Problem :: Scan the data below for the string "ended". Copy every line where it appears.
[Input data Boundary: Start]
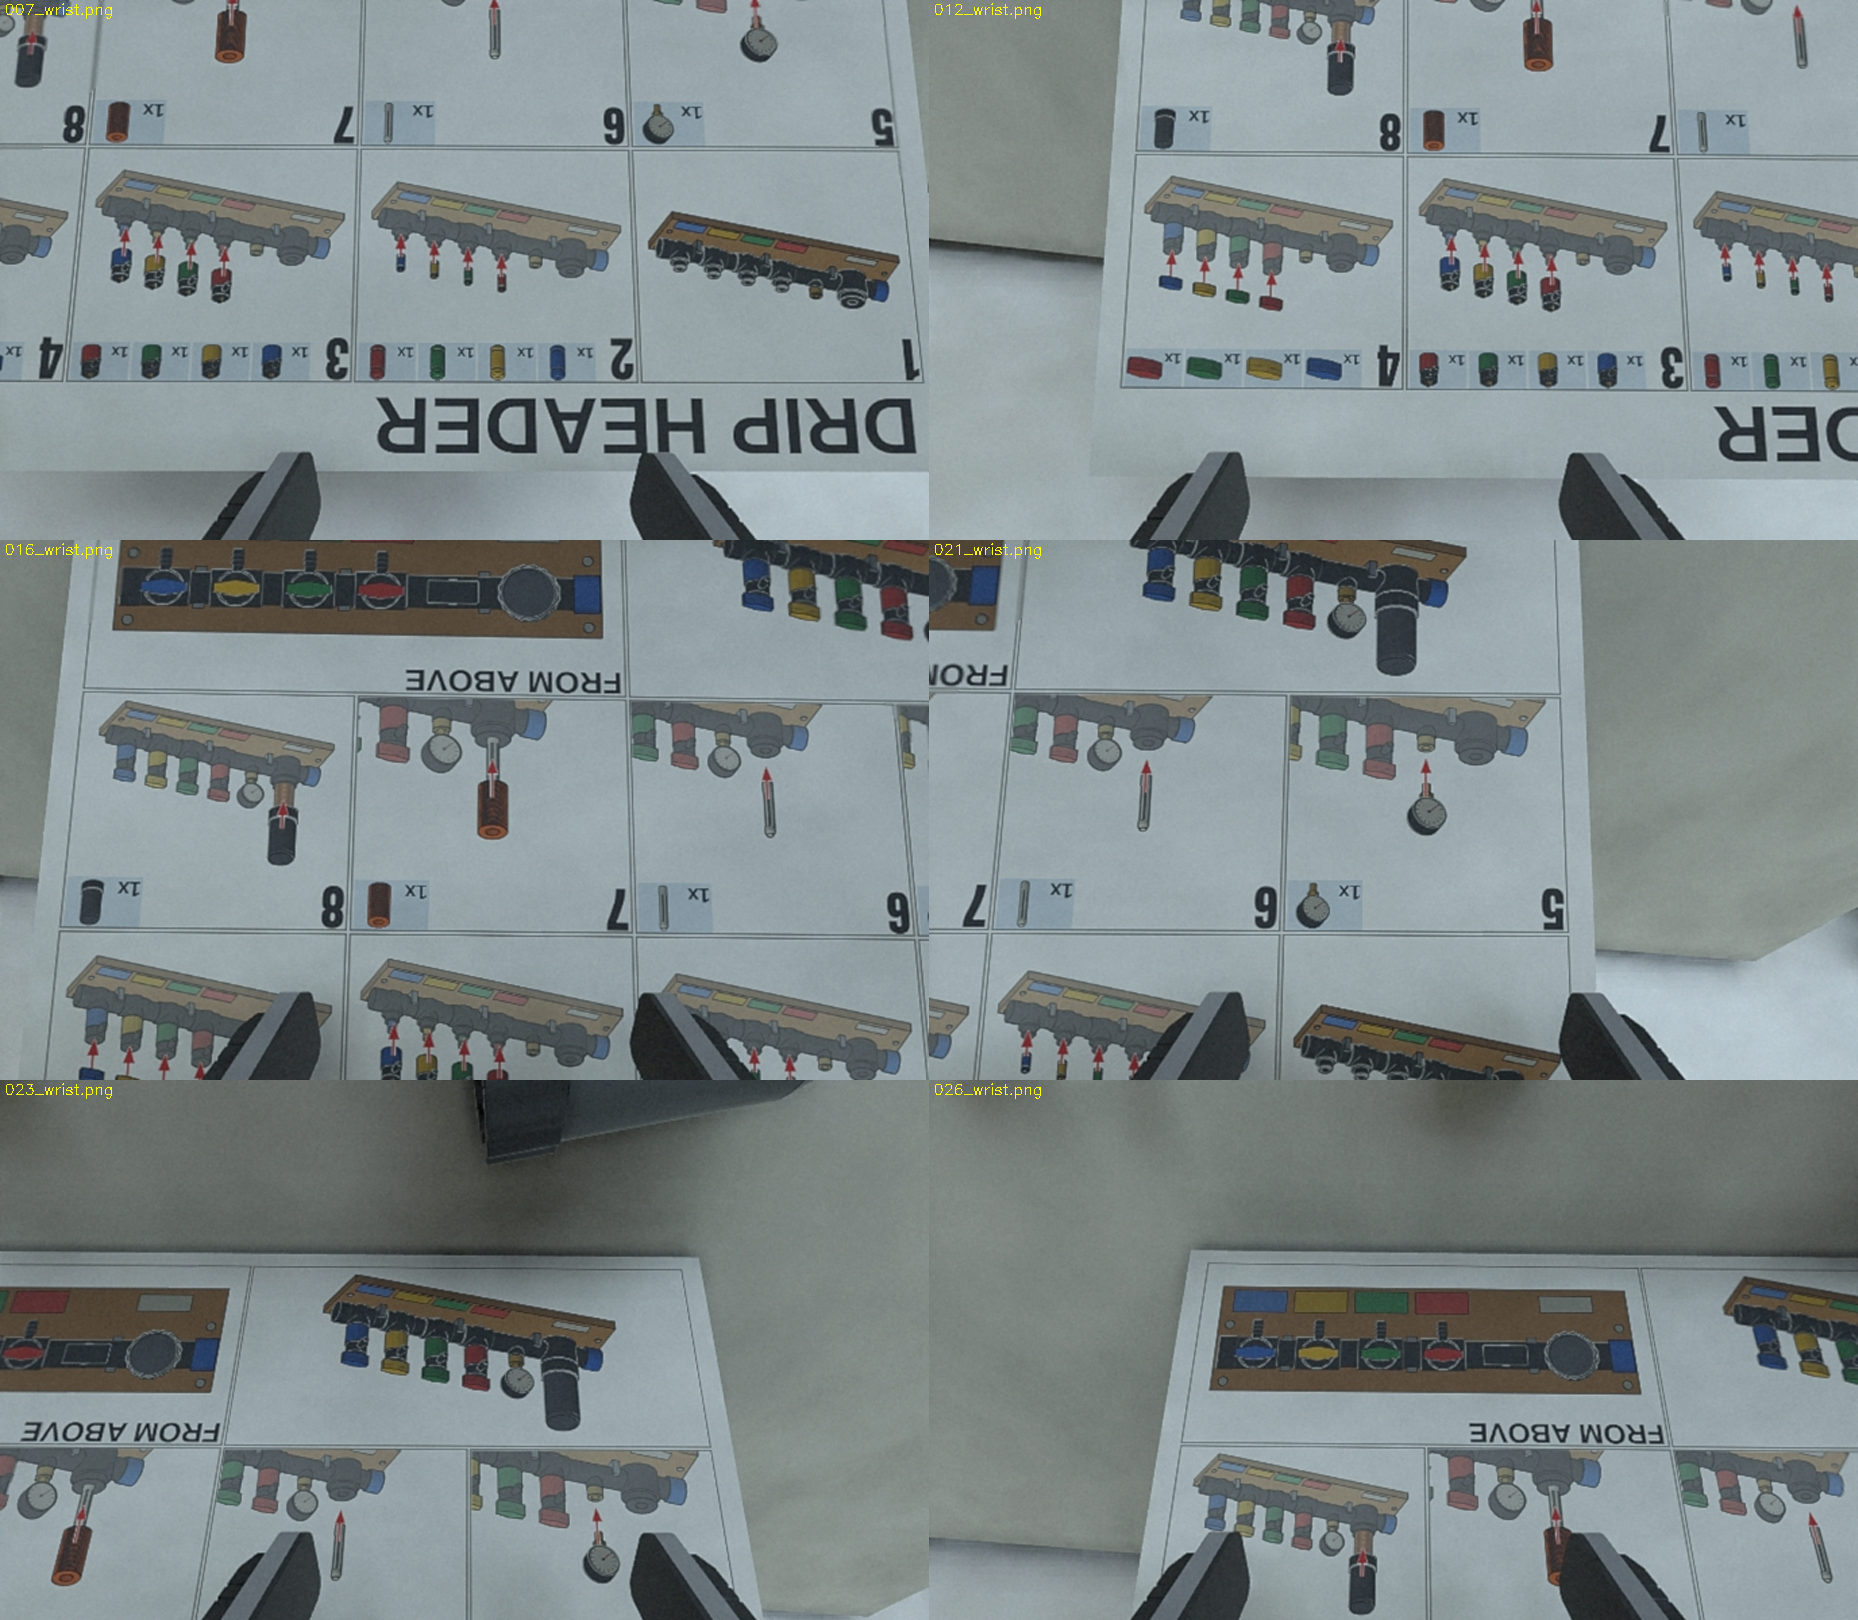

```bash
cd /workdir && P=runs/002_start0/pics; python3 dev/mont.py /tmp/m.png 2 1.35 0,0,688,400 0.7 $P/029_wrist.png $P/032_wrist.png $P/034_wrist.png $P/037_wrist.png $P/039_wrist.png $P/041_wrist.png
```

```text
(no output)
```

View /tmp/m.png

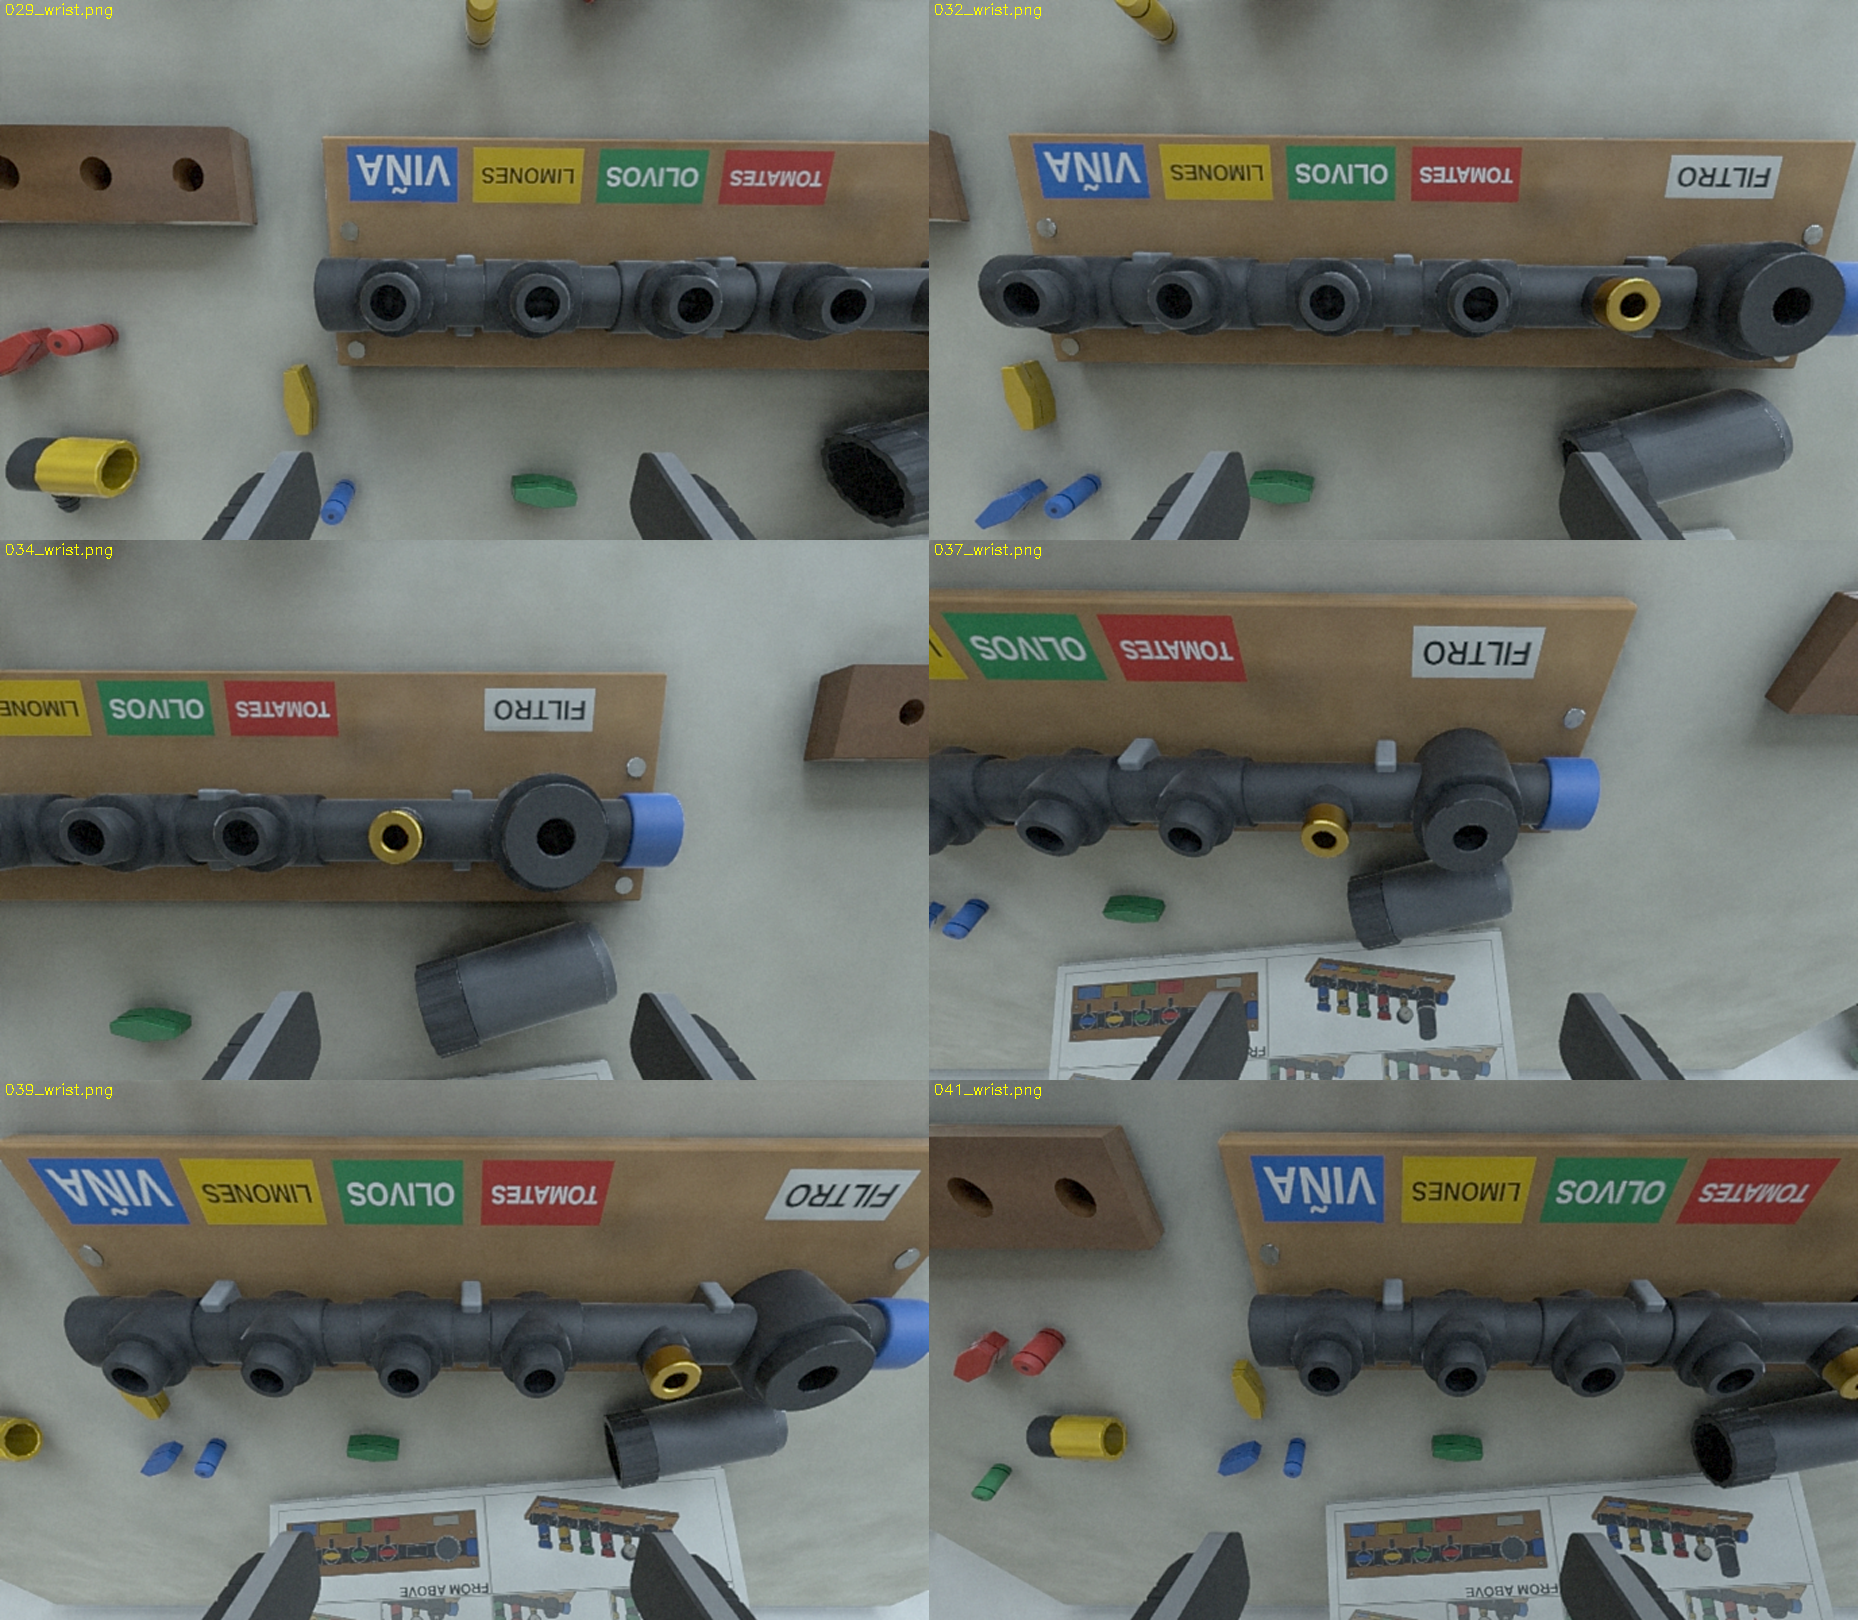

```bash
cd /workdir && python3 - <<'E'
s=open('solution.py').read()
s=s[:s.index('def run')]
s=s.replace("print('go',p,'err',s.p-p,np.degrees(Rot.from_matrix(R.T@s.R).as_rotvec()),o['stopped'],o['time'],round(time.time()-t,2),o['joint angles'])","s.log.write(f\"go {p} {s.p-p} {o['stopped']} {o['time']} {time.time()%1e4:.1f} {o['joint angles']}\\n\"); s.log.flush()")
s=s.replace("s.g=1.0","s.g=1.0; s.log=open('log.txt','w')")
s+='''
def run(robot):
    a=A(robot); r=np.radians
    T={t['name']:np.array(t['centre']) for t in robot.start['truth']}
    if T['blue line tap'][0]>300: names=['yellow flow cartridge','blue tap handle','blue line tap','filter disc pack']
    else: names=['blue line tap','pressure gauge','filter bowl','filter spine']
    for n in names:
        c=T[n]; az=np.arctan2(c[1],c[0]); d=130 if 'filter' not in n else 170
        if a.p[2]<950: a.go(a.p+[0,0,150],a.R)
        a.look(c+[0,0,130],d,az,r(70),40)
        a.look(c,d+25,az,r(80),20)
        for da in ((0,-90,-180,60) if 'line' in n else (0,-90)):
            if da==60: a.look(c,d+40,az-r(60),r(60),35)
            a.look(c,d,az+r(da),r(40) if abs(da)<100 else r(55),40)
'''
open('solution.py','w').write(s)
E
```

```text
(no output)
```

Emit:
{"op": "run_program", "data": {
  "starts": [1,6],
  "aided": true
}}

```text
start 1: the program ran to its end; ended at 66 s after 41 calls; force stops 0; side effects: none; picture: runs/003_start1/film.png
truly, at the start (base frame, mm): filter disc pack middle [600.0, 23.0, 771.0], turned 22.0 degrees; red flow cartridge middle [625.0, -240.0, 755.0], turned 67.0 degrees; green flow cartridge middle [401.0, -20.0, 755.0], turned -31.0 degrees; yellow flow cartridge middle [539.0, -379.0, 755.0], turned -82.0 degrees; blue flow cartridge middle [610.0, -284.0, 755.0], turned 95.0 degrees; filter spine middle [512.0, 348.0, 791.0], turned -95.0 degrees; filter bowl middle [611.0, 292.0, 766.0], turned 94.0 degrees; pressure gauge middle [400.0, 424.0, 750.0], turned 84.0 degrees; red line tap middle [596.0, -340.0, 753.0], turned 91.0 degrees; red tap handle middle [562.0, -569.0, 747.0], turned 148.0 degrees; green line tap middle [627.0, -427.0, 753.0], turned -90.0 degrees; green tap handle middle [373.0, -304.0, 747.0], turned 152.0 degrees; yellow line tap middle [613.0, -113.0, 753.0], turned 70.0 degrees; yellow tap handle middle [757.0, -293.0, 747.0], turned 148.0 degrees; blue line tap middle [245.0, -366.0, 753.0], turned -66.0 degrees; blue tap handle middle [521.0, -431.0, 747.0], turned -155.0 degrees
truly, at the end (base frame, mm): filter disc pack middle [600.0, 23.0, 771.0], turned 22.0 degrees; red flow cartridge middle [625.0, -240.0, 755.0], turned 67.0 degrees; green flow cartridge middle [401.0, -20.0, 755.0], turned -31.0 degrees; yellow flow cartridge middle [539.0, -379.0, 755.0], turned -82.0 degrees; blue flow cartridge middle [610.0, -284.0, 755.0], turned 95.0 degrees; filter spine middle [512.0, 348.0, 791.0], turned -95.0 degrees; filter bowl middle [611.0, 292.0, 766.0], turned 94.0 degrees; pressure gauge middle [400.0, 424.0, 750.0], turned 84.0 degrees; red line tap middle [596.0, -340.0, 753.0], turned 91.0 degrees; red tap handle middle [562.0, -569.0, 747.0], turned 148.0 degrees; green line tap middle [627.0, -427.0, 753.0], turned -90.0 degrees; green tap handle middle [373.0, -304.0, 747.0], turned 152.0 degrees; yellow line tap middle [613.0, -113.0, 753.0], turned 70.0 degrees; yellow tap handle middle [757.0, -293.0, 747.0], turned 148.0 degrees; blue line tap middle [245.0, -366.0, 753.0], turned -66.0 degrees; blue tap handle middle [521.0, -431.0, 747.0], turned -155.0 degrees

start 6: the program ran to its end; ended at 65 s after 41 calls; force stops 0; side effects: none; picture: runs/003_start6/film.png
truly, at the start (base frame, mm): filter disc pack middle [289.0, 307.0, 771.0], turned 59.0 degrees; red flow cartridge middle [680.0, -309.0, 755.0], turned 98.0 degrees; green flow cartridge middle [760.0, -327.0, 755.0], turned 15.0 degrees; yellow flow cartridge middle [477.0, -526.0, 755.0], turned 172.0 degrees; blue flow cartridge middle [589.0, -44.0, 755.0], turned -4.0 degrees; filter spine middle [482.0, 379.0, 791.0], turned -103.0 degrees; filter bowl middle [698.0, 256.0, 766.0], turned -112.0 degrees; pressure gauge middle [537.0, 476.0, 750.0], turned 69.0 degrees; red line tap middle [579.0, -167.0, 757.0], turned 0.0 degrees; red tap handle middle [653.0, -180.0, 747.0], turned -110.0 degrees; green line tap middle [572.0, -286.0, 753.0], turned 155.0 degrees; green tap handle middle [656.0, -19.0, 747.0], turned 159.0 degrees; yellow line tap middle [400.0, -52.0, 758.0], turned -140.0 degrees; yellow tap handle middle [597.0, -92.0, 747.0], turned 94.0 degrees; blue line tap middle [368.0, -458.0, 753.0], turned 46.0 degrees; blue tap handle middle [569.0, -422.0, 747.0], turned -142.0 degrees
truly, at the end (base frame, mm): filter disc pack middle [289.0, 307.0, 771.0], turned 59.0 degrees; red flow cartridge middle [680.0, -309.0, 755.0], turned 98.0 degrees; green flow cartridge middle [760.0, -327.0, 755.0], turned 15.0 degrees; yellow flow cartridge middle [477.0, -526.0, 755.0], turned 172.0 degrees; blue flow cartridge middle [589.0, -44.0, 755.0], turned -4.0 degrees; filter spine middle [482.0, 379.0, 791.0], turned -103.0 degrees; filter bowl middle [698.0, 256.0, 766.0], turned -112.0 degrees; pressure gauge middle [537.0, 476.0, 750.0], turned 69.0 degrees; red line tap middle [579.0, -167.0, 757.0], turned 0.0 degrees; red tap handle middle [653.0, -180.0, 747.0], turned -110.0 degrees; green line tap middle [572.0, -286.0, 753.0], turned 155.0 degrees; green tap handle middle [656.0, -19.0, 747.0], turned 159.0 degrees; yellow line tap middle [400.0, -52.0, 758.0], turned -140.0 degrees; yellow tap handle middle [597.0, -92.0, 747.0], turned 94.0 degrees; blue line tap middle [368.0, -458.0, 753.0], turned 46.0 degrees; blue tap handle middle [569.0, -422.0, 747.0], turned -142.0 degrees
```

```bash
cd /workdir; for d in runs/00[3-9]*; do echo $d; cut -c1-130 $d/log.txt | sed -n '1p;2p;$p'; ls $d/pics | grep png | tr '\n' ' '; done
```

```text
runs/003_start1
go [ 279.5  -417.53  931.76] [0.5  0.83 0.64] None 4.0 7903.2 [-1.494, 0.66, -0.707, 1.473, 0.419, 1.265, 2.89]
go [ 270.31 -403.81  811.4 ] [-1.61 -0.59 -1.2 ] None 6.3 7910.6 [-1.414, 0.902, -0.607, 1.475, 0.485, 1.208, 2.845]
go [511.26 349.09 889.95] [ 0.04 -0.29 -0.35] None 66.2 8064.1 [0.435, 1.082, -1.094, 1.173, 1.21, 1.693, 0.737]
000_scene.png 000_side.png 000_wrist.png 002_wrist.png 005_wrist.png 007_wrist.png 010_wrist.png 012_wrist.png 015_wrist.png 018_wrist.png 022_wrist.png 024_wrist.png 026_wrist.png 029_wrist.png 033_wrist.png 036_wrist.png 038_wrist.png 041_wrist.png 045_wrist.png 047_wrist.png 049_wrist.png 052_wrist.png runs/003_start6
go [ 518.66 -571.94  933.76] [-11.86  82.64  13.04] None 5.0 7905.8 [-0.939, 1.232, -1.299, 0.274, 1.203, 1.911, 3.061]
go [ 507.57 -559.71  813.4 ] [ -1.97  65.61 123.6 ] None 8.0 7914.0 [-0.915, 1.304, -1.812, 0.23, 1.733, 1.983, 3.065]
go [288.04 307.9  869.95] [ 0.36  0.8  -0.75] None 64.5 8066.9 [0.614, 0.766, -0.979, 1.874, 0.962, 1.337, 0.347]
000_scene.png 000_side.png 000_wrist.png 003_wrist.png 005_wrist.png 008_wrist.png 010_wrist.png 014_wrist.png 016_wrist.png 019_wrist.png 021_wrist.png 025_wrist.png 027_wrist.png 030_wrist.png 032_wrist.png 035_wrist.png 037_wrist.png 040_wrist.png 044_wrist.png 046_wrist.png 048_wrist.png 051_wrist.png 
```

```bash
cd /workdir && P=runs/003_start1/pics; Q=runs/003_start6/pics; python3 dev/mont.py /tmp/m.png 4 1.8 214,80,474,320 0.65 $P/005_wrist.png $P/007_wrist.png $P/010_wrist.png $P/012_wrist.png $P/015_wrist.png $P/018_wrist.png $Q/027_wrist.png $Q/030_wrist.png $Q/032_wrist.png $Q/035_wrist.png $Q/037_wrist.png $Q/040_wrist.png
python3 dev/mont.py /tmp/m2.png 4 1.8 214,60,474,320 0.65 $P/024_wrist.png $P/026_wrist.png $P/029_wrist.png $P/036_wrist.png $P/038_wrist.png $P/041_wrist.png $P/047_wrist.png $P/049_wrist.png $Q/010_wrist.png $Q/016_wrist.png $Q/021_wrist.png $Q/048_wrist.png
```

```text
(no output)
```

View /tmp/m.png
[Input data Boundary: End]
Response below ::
start 1: the program ran to its end; ended at 66 s after 41 calls; force stops 0; side effects: none; picture: runs/003_start1/film.png
start 6: the program ran to its end; ended at 65 s after 41 calls; force stops 0; side effects: none; picture: runs/003_start6/film.png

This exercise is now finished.